Document parsing plays a pivotal role in automating data extraction processes, especially in industries such as finance, retail, and logistics. Documents like receipts and invoices are typically unstructured, making manual data entry both time-consuming and prone to errors. Traditional OCR techniques, though widely used, struggle with noisy data, diverse layouts, and high computational demands, particularly when scaled to real-world applications.
To address these challenges, we employ Google’s Paligemma model, a cutting-edge vision-language architecture designed for multimodal tasks. Paligemma integrates the SigLIP image encoder and Gemma text decoder through a linear adapter, combining visual comprehension with linguistic capabilities. The SigLIP encoder uses pairwise Sigmoid loss for efficient training and improved generalization, while the Gemma decoder generates structured textual outputs from tokenized inputs.
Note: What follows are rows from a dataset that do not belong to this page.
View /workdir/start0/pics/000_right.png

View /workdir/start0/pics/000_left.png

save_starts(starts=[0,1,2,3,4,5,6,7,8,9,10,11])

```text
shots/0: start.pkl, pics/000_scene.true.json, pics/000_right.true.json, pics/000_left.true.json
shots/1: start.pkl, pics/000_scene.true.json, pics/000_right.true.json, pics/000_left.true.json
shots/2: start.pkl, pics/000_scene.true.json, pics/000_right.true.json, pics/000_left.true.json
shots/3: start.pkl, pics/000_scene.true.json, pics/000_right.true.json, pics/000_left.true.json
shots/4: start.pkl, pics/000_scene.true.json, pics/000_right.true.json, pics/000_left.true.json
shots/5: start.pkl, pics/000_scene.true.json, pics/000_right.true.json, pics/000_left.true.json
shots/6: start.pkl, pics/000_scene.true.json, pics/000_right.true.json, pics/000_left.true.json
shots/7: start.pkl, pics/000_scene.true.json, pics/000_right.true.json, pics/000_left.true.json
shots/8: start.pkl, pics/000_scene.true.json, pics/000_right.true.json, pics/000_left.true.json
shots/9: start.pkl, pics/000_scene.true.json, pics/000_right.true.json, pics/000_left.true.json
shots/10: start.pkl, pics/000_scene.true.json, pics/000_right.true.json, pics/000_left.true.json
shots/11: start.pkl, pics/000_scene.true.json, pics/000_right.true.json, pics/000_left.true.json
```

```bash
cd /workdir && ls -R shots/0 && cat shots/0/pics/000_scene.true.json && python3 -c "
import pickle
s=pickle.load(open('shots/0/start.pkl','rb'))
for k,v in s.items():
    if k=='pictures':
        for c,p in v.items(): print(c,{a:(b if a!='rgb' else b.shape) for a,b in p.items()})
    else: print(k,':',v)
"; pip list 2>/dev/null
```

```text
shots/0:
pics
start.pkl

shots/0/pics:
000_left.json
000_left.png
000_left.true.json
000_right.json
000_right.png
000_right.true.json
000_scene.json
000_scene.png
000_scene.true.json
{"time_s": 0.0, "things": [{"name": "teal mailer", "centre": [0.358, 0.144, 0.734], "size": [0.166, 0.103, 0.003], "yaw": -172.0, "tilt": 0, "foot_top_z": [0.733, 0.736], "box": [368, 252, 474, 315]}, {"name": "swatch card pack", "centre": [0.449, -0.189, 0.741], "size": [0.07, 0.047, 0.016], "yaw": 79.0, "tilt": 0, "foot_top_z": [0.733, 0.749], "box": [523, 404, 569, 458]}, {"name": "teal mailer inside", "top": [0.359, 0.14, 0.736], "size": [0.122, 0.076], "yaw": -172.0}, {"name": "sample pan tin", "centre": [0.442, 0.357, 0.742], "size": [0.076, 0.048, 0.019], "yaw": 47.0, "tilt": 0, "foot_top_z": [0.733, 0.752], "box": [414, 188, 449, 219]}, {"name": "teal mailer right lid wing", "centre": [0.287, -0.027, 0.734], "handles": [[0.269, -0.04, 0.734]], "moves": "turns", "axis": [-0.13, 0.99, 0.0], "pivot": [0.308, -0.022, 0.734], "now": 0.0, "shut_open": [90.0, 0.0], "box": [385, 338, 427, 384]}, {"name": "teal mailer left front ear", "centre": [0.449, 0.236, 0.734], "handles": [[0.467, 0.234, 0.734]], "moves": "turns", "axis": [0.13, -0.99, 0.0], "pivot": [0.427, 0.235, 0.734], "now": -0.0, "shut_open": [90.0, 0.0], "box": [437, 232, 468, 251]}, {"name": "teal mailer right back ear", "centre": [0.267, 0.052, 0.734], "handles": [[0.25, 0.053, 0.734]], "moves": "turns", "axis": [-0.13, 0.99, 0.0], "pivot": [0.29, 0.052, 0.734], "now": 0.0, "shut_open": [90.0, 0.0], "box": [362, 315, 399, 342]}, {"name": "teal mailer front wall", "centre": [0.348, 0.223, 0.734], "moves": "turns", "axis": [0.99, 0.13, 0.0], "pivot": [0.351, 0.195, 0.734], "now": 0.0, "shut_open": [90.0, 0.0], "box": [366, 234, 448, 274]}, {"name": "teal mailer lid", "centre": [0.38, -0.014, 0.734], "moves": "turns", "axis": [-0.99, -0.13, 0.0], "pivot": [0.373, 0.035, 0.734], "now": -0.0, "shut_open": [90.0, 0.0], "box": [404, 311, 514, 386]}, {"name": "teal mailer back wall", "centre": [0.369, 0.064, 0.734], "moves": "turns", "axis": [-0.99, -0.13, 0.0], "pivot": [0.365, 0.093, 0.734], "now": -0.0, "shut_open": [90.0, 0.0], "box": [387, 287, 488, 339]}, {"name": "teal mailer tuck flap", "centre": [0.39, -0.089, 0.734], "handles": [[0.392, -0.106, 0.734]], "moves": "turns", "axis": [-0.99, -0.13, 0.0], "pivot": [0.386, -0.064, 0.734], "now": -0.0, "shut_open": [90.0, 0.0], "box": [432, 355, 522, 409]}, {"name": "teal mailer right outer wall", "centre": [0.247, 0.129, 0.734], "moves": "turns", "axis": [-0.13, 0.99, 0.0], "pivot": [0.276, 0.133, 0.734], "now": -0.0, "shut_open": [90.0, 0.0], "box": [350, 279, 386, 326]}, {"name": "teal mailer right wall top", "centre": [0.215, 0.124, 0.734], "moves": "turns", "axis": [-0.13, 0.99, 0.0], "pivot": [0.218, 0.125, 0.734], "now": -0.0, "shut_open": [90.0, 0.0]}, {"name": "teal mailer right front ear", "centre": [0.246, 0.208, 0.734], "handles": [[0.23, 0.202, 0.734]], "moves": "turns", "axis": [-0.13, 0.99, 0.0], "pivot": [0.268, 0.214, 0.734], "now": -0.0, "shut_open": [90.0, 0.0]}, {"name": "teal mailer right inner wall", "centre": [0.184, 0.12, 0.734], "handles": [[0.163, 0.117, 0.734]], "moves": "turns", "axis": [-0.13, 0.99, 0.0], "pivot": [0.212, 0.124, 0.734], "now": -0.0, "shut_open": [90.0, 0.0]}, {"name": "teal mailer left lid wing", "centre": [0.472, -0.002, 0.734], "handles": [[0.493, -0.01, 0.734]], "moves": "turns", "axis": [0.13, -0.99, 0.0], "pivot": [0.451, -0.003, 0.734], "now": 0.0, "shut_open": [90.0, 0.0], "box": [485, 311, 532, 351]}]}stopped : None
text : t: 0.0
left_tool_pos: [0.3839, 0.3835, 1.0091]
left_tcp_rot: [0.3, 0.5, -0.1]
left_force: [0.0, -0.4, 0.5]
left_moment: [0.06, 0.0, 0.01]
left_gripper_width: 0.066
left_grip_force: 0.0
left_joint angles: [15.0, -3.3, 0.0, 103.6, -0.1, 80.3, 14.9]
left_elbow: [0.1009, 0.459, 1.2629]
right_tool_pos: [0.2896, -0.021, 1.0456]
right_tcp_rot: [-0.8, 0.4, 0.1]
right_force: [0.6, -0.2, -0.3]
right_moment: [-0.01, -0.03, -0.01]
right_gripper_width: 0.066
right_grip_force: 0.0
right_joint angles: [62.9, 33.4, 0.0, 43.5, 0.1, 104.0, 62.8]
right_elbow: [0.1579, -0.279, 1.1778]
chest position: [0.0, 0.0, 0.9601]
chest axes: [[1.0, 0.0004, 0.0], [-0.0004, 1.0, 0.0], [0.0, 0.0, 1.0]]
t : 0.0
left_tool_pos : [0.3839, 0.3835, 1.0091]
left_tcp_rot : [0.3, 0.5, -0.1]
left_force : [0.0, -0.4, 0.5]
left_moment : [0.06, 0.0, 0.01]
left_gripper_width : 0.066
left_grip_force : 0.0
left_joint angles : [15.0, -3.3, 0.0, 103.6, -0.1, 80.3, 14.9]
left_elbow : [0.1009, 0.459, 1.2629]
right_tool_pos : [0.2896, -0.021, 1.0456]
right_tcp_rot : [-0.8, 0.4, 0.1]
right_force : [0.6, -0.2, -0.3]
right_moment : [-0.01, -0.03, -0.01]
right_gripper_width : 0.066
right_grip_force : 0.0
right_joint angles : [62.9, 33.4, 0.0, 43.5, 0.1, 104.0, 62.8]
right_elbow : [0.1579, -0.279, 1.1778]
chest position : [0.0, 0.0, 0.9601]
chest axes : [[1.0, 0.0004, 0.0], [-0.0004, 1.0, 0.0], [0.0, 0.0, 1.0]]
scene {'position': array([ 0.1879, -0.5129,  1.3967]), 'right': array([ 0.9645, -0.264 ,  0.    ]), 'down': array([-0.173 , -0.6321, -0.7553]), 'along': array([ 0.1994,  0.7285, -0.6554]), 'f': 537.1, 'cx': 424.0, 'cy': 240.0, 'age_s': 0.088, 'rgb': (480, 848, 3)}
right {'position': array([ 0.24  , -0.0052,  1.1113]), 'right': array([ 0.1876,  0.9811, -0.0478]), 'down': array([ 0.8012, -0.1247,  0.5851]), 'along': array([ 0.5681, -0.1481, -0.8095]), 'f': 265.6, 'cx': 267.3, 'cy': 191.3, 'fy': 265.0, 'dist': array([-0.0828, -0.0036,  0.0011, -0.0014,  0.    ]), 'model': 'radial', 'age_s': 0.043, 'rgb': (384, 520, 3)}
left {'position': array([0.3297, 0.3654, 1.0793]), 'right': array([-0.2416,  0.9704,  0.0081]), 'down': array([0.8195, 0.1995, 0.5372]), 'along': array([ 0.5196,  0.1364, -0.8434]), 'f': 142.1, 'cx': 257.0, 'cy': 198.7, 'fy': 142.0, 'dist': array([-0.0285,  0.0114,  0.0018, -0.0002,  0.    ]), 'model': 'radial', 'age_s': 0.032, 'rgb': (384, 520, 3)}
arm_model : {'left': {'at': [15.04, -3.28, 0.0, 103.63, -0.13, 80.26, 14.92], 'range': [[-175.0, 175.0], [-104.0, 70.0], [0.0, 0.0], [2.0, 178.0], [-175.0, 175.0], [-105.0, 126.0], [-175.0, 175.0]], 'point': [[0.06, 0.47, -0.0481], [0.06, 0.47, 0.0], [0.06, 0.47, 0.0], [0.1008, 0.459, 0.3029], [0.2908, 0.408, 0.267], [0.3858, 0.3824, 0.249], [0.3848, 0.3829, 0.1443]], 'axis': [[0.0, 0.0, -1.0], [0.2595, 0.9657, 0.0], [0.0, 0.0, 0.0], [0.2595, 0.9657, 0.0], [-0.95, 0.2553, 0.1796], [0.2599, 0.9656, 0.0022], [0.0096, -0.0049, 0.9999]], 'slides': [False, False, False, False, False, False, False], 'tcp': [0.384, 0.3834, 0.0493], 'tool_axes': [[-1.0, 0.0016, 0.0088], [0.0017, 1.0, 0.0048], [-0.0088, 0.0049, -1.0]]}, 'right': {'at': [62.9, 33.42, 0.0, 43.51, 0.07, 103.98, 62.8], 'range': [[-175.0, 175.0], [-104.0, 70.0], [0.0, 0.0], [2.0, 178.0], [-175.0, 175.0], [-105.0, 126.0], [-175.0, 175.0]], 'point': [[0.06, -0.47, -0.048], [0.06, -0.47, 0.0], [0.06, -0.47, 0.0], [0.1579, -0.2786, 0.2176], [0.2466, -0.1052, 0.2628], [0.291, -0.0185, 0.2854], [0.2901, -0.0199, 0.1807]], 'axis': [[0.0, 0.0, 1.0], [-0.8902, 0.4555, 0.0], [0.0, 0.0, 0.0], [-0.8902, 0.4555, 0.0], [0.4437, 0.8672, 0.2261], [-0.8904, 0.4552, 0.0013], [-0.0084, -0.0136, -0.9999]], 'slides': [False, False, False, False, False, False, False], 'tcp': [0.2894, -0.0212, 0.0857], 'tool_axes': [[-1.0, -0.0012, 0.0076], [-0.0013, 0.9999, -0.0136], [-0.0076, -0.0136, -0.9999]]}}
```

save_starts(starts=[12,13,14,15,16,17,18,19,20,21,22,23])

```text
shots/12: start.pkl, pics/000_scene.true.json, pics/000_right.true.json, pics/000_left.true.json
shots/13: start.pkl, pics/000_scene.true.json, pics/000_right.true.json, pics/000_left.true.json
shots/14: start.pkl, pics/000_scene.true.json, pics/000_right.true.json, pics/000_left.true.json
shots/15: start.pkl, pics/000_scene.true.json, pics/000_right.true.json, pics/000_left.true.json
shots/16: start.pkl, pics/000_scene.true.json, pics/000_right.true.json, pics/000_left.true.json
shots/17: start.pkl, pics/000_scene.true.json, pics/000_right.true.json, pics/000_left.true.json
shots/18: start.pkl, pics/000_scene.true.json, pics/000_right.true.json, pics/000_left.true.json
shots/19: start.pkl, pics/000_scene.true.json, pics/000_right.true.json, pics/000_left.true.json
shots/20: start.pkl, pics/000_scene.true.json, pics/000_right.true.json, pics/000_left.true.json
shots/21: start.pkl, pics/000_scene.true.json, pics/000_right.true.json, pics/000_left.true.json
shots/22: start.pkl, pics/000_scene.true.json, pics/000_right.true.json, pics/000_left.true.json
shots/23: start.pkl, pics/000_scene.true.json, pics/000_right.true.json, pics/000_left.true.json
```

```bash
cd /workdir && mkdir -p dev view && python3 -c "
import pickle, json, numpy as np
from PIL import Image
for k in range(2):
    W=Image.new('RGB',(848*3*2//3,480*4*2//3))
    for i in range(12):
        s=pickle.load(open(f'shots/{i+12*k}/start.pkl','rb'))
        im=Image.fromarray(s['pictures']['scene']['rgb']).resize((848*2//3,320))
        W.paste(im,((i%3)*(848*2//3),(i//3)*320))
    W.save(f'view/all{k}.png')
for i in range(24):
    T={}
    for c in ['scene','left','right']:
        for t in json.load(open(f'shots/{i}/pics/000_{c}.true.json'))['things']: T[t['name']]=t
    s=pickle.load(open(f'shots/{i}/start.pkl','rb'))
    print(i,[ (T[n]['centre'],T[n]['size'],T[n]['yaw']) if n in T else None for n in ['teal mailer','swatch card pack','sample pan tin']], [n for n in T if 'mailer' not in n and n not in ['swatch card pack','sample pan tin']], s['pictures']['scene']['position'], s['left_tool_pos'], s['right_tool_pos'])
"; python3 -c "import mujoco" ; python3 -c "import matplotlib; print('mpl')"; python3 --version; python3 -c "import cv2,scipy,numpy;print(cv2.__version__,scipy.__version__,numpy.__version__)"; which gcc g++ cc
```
This project fine-tunes Paligemma for parsing receipt images into structured JSON files, facilitating seamless integration into database tools for automated workflows such as expense management and inventory tracking. The model demonstrates robust performance on a single T4 GPU, making it both cost-effective and practical for business applications. By leveraging advanced vision-language models over traditional OCR systems, our approach emphasizes computational efficiency, adaptability, and accuracy in document parsing tasks.
The motivation for this project stemmed from the limitations of traditional OCR-based document parsing methods, which often faltered when dealing with complex layouts, non-standard fonts, or low-resolution images. To overcome these challenges, we explored OCR-free approaches, such as the DONUT transformer, which presented a promising framework for document parsing. However, DONUT lacked the robustness required to handle diverse document formats comprehensively.
The release of Google’s Paligemma in July 2024 introduced a significant advancement in vision-language models. With 3 billion parameters and pretraining on multimodal datasets, Paligemma demonstrated exceptional capabilities for tasks requiring an intricate understanding of visual and textual information. Its modular architecture, documented extensively on platforms like Hugging Face, provided a flexible and powerful foundation for transfer learning in complex downstream tasks.
Recognizing Paligemma’s potential, we integrated it into our workflow to address the challenges of receipt parsing. The extensive documentation and resources on Hugging Face enabled efficient fine-tuning of the model for extracting key-value pairs from receipt images into structured JSON formats. This project represents the confluence of our need for an improved document parsing approach and the opportunity to leverage state-of-the-art vision-language technology.
In this study, we fine-tuned Google’s Paligemma-3B-224 model using the PyTorch Lightning module for structured document parsing. The methodology involved several critical steps, starting with dataset preparation, where we employed a custom receipts dataset comprising images, unique IDs, parsed data, and raw data. This dataset was specifically selected to encapsulate diverse layouts and noisy characteristics commonly encountered in receipt parsing tasks.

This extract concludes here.